Humanities, History, and Social Sciences Colloquium, Columbia College Chicago, October 12,
2020.
Me, on TV
A few weeks ago, I had the opportunity to sit down with Lee Artz at Purdue University NW to talk about my last book, Hegemony, Mass Media, and Cultural Studies. Except for my first few seconds on camera (they told me to shake my head as if in agreement with my host so they could splice it in as a reaction shot: next time I will be more subtle) I think it went pretty well.
Hello
Welcome to the website. It feels kind of pretentious to use my name as the URL for this, but it seems like the common practice now, at least for the “Official” website. I have three or four blogs I’ve written on before, where you can find some of my other, earlier attempts at maintaining an internet presence.
There may have been an earlier page on livejournal or some other site, but the first blog I maintained regularly is http://overlynuanced.blogspot.com/. I began it in 2004 so there are likely a good many posts about the Iraq war and the George W. Bush presidency.
I began http://onculturalproperty.blogspot.com/ later that year to begin following the concept of cultural property, especially in relation to Intellectual Property Rights, which later became my dissertation topic. I also frequently posted about pirating software – especially around torrenting sites and the emergent philosophy of Internet piracy.
These became less important as I was actually writing the dissertation and beginning my tenure track position at Columbia College Chicago. I didn’t return to blogging frequently until I was awarded an American Council of Learned Societies fellowship and took two years leave of absence to work with the National Institute for Technology in Liberal Education (NITLE). There I worked with prominent education and technology practitioners and theorists – and librarians, who frequently sit at that intersection. I started and maintained http://breakingculture.tumblr.com/ to catalog my writing on these topics.

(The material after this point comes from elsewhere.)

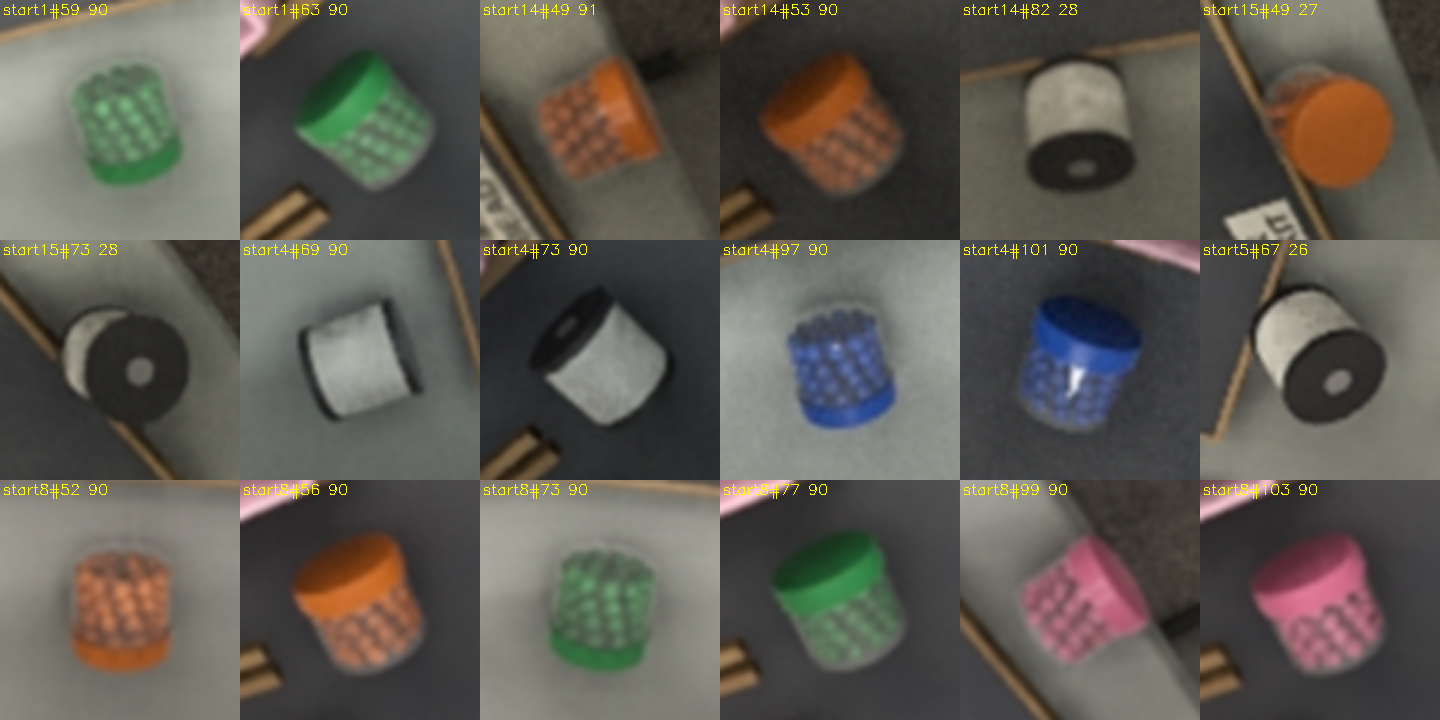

This was also at the beginning of the (most recent) crisis in U.S. higher education – one that continues unabated – and at the height of the MOOC craze and the hegemonic narrative of disruptive innovation. But also marked the emergence of the Occupy movement and move of the pirate community into books, with library.nu (also known as Gigipedia, the archive of which is probably Incorporated into contemporary pirate book sites) and Aaarg beginning to spread theoretical and education materials far outside of official channels. In addition to my Tumblr above, I was privileged to write and think through some of these issues with my then-NITLE-colleague Bryan Alexander, who continues to be an important resource for thinking through the changes in U.S. Education and how they related to changes in media technology, political economy, and the role of educators and intellectuals in our current conjuncture.
I look forward to whatever role this space can play in the continuation of these conversations.